Florida Statute 316.075 makes it a moving traffic violation to run a red light. According to the Insurance Institute for Highway Safety, 846 people were killed and another 139,000 people were injured across the country from crashes involving a driver running a red light. One way to enforce this violation is with red light traffic cameras. However, not everyone is in favor of red light cameras and there have been many legal battles over their use.

History of Red Light Cameras in Florida

The first red-light camera bill in the United States came in 1993 when New York City decided to make them legal after several years of testing. In 2010, Florida passed a measure that allowed local governments to use red light cameras. Since then there have been additional legal battles and attempts to appeal the law. In 2018, the Florida Supreme Court ruled that it was okay for red light cameras to be operated by private companies as long as the police were the ones ultimately determining whether or not to ticket a motorist. Recently, Florida’s Third District Court of Appeal heard a motorist’s case where he had received a ticket for running a red light in Aventura in 2014. The motorist argued that the red light cameras violated Florida’s requirement for uniform traffic laws. The Third Court of Appeals ruled in favor of the red light cameras in Aventura, and this ruling makes it increasingly likely that red light cameras are here to stay in Florida.

Arguments For and Against Red Light Cameras

Those who argue against red light cameras cite that the cameras make drivers more inclined to stop abruptly or speed up to avoid getting the ticket, which can lead to more rear-end collisions. Some feel that the tickets from red light cameras also unfairly punish lower-income residents. Those in favor of the cameras say that they help reduce more severe side-swipe collisions and enforce the law.
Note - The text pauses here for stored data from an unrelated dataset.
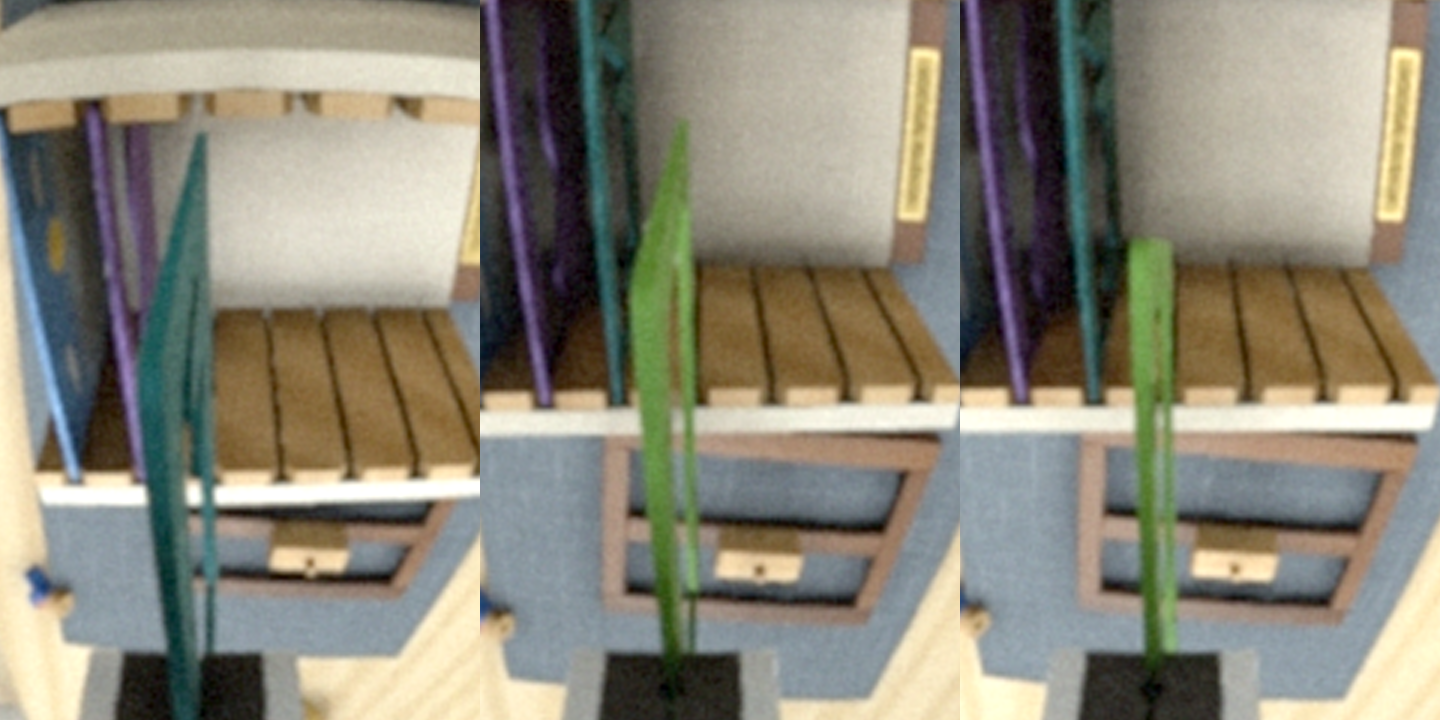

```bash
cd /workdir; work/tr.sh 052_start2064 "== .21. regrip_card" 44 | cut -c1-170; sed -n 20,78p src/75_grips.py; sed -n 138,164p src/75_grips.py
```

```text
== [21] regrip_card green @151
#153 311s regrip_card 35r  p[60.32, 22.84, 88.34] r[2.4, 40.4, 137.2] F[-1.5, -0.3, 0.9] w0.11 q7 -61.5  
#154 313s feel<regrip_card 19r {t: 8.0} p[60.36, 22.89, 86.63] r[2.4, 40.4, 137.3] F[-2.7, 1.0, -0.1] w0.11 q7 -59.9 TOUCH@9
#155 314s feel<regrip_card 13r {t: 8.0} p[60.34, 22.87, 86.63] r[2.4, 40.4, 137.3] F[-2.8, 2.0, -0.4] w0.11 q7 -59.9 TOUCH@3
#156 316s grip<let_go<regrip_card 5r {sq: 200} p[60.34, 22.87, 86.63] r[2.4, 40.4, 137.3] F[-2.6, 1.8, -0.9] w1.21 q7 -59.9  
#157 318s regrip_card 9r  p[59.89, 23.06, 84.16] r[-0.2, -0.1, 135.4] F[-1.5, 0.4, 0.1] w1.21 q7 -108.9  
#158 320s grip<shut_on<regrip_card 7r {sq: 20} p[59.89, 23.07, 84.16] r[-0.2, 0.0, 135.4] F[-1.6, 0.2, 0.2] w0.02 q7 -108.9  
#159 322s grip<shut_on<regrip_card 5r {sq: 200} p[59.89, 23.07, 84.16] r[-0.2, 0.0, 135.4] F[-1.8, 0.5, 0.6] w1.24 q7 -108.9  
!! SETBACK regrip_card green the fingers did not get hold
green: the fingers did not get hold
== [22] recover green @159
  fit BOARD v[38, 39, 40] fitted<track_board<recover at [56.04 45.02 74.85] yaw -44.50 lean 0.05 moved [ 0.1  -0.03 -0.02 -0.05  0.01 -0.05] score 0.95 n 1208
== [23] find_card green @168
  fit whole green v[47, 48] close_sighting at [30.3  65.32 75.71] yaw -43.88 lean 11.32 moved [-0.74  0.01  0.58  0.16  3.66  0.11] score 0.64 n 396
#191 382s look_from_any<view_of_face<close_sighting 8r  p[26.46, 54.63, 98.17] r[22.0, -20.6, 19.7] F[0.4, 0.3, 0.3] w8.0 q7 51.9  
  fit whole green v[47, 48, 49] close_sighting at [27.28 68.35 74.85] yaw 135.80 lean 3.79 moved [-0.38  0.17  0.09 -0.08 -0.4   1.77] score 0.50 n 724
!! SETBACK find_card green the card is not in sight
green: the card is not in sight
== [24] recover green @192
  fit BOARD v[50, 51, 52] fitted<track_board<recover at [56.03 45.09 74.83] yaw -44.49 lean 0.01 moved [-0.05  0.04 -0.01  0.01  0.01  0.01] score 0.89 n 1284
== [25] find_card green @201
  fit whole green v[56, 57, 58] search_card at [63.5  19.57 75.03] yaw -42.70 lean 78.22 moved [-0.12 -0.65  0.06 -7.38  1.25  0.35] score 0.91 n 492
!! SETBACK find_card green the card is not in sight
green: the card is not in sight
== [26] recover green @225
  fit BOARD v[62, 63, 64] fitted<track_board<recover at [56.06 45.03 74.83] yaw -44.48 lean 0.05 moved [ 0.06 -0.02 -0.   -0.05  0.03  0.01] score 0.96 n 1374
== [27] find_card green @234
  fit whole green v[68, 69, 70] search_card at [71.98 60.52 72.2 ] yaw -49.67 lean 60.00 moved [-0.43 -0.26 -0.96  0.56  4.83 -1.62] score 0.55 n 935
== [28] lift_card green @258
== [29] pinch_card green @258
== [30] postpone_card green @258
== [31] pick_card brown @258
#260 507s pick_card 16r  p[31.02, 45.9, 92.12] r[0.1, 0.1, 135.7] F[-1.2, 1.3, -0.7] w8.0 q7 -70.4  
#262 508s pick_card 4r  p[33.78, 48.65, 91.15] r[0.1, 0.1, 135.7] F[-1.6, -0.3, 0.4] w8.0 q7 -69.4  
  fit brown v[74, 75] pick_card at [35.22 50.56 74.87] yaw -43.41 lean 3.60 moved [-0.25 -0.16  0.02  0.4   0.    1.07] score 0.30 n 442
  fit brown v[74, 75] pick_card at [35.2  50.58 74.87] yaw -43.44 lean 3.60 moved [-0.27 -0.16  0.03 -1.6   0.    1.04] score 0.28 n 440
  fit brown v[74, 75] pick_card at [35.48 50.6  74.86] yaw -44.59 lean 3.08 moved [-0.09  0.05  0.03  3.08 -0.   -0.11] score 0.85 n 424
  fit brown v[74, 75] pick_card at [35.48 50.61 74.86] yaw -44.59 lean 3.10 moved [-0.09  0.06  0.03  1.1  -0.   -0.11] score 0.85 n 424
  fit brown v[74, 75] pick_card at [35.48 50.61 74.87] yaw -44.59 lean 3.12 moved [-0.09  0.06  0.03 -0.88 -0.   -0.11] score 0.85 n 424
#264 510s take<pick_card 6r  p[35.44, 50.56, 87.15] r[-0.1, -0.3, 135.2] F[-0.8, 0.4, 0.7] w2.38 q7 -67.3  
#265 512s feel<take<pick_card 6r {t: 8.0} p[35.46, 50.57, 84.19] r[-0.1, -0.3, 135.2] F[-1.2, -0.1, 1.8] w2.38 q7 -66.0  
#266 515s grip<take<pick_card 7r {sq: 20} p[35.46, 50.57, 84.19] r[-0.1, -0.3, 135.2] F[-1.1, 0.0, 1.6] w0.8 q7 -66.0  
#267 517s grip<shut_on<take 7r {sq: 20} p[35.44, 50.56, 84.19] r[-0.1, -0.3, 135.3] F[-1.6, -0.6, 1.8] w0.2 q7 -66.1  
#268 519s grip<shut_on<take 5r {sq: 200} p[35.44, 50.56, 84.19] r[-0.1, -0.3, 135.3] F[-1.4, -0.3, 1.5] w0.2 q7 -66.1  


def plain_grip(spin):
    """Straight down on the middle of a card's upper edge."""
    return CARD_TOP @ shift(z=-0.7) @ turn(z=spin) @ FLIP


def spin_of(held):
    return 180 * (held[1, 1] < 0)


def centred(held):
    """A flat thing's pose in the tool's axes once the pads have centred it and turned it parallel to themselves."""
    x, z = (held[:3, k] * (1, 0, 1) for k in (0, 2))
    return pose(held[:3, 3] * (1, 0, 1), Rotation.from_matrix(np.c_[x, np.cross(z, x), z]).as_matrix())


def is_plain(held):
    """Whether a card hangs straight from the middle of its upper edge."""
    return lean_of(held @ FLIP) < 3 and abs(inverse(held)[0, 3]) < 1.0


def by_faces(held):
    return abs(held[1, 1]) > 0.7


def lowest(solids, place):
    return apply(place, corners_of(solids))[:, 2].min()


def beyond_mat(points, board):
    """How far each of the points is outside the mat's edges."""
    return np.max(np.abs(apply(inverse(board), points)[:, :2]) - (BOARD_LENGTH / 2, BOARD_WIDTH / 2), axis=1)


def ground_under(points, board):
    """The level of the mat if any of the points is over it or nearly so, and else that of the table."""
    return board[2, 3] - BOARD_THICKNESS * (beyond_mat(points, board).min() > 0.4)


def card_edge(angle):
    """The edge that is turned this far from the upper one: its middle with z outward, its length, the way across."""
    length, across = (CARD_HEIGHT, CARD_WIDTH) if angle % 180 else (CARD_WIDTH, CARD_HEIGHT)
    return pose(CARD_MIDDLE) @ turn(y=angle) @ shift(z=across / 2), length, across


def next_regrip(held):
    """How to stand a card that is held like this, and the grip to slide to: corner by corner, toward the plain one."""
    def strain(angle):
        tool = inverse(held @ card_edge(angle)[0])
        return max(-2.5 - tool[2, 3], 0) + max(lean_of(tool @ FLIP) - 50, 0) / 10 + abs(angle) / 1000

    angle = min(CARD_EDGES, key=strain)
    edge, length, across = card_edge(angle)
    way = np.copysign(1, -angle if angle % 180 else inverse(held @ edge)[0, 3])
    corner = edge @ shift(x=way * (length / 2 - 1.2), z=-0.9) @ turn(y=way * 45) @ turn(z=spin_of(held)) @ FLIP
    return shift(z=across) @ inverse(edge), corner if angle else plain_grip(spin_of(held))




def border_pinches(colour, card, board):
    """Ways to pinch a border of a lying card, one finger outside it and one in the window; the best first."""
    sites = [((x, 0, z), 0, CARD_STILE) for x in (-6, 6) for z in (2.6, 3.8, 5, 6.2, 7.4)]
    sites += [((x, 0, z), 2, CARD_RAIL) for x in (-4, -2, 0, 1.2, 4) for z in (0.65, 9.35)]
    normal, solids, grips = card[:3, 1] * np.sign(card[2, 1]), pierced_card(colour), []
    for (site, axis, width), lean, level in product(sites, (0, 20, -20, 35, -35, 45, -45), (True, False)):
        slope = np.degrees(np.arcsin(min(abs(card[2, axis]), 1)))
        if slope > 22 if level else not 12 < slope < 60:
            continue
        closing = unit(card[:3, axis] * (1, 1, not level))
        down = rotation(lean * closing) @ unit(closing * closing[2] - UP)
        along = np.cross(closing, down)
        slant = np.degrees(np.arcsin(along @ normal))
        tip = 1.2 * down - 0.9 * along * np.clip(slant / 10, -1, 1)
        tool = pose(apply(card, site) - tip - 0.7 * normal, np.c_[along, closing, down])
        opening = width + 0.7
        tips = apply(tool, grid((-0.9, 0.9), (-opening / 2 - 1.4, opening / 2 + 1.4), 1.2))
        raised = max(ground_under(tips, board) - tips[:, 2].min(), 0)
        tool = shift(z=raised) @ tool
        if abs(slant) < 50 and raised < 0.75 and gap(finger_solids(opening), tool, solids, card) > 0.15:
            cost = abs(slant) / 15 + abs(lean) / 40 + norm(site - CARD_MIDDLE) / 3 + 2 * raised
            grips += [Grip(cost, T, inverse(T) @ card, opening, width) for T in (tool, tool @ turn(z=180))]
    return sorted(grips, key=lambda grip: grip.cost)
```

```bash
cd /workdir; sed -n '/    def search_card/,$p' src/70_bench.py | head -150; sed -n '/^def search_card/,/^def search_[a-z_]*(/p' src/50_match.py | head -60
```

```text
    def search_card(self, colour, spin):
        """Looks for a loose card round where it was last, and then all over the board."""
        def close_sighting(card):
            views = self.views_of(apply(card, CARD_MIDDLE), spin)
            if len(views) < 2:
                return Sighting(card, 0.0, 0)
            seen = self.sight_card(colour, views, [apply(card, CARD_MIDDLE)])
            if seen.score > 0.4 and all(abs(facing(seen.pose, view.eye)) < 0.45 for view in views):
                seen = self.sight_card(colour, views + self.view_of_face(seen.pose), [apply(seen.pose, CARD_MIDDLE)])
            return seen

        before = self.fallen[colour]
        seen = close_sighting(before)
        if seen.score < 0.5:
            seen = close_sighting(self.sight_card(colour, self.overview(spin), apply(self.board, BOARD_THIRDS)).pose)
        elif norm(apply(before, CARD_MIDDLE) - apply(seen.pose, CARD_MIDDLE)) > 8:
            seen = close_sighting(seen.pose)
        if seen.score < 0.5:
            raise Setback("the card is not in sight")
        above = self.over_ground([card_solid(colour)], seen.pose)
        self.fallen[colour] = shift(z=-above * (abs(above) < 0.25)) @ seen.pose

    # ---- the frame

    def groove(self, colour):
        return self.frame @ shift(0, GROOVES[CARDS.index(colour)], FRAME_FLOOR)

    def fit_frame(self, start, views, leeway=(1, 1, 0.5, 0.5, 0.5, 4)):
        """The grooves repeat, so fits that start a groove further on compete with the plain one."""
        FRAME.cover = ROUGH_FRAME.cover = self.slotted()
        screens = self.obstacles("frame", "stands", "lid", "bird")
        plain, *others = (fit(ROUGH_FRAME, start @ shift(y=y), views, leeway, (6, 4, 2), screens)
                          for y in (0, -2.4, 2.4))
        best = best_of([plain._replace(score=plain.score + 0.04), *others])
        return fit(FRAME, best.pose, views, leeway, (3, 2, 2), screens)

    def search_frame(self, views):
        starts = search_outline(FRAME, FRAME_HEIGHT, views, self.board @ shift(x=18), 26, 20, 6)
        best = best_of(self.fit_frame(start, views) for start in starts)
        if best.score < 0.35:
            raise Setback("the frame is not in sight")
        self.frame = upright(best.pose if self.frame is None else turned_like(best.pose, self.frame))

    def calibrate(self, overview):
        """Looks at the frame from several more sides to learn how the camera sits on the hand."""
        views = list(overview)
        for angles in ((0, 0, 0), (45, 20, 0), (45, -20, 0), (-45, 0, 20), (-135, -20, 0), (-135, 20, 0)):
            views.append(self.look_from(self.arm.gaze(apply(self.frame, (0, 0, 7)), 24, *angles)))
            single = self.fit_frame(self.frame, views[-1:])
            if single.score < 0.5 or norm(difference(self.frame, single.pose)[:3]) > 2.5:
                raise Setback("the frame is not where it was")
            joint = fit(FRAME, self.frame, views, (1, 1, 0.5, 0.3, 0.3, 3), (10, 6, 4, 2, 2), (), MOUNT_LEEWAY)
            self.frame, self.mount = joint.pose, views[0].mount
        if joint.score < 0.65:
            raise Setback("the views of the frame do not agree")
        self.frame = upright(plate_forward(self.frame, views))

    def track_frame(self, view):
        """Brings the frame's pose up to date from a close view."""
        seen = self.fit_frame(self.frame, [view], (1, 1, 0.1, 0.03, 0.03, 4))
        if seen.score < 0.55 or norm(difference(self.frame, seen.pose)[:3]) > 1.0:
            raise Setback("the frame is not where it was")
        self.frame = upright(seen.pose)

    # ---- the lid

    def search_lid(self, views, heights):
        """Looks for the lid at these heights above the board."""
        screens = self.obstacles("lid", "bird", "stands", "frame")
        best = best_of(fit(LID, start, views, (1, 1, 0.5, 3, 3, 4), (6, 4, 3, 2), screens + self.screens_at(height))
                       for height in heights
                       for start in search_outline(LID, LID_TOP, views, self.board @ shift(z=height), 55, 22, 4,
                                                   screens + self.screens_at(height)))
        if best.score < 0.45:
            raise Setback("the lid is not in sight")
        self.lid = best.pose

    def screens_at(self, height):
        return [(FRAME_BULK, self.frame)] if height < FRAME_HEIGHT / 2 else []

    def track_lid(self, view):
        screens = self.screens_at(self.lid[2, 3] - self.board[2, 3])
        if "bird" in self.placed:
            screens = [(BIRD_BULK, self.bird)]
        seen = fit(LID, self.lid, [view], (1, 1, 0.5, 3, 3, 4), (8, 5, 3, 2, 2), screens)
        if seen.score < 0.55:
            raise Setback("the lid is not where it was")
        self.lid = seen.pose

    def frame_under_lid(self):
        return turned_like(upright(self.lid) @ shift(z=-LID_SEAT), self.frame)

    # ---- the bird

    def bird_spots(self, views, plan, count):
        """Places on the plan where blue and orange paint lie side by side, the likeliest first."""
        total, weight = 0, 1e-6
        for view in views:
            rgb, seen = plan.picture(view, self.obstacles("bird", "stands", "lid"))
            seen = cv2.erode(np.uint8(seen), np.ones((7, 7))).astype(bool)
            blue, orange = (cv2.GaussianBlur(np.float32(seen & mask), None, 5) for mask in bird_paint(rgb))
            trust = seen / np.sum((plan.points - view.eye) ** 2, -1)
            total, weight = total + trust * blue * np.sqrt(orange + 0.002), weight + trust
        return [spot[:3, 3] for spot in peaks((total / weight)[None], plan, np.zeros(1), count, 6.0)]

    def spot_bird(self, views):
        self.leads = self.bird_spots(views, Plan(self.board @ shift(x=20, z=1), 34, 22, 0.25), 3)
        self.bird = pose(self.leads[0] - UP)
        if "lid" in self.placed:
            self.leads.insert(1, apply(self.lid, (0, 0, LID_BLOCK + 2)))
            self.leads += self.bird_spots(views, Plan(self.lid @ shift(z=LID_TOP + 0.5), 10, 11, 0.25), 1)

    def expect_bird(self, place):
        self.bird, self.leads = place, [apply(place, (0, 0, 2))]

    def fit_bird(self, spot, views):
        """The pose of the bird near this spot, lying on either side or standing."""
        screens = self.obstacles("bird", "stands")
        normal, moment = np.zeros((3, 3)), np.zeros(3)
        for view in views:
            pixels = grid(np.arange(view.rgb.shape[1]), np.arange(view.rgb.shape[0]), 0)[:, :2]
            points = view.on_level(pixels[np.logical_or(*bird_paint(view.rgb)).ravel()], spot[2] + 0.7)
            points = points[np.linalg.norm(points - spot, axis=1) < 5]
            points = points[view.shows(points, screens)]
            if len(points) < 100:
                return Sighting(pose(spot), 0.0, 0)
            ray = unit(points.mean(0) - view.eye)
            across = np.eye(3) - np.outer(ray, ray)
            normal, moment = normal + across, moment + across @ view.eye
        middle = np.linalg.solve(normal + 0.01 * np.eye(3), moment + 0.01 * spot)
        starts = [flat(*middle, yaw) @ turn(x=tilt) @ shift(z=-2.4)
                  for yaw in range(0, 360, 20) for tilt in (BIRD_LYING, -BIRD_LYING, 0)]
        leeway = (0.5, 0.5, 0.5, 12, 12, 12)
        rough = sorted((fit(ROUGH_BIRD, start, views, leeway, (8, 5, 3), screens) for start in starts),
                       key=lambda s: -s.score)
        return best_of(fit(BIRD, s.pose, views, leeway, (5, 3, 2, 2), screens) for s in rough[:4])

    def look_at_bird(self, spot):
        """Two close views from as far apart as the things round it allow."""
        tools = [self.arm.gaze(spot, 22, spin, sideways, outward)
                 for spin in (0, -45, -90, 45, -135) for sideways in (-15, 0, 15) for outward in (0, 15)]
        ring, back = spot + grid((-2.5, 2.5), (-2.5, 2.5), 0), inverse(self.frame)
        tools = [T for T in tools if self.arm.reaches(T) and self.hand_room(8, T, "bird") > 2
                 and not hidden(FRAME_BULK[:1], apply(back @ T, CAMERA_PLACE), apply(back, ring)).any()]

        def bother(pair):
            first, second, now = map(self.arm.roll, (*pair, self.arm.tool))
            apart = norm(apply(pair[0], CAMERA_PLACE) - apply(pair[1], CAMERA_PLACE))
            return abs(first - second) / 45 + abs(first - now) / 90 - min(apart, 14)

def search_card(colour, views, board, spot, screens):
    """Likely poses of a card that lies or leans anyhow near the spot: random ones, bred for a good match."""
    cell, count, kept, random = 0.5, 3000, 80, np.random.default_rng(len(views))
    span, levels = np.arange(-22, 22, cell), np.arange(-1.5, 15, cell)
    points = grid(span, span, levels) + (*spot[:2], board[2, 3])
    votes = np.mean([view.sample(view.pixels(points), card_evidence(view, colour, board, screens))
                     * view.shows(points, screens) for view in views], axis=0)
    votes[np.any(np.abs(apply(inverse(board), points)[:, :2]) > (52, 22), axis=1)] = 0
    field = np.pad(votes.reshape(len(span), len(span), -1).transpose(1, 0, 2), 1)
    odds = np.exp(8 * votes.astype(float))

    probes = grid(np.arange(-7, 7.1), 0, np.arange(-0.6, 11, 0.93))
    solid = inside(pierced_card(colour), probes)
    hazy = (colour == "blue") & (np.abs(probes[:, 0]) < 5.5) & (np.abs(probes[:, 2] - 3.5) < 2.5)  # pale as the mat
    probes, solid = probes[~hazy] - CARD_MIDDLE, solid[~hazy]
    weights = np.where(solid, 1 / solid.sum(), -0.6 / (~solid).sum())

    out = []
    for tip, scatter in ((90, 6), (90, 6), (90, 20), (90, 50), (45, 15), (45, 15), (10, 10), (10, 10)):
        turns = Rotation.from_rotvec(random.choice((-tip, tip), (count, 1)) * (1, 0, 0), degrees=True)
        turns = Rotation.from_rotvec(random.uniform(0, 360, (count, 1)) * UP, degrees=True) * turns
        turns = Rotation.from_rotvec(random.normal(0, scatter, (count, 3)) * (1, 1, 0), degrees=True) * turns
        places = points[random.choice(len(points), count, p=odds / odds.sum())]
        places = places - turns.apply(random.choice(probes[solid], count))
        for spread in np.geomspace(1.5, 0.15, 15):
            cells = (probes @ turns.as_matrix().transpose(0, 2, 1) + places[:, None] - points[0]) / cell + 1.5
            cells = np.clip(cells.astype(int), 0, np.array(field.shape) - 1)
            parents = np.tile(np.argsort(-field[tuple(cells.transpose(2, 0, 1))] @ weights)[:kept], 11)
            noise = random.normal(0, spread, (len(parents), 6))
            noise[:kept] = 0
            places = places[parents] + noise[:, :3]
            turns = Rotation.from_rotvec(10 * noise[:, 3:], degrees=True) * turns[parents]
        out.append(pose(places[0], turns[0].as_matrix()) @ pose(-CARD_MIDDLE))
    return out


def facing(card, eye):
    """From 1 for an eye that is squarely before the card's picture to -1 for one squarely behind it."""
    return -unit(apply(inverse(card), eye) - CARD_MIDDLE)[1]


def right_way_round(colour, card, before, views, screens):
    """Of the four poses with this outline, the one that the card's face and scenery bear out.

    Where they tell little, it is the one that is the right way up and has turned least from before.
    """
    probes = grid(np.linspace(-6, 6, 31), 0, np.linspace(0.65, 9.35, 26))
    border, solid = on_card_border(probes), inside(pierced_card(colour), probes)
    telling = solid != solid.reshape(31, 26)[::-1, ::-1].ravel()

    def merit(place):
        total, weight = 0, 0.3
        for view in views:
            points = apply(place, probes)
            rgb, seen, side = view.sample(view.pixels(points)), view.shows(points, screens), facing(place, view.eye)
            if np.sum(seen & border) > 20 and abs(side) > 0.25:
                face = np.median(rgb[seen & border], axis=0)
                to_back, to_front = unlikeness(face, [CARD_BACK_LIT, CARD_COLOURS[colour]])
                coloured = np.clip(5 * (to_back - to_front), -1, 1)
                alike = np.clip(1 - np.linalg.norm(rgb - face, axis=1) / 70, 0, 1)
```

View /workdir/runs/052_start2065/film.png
Can Red Light Camera Footage Be Used To Prove Liability?

If you were involved in a crash that occurred in the middle of an intersection, you may be wondering if you can access the video footage from the red light camera. There is no law that allows an individual to access that evidence, however, a personal injury lawyer can file a subpoena with the local government to get red light camera footage. It is a time sensitive request because the footage may only be stored for 24-72 hours. Having video or photographic evidence goes a long way in determining liability in a traffic crash. Even if you cannot get a hold of the footage from a red light camera, there may be other security camera footage from nearby commercial buildings that can be used to prove liability.

Contact Payer Law If You Have Been Injured in an Intersection 

The skilled Orlando car accident attorneys at Payer Law will work to collect evidence in your case to prove liability. While the insurance companies may try to deny your claim, we will advocate on your behalf to get you the compensation you deserve. Call us today at 407-307-2979 to schedule a free consultation.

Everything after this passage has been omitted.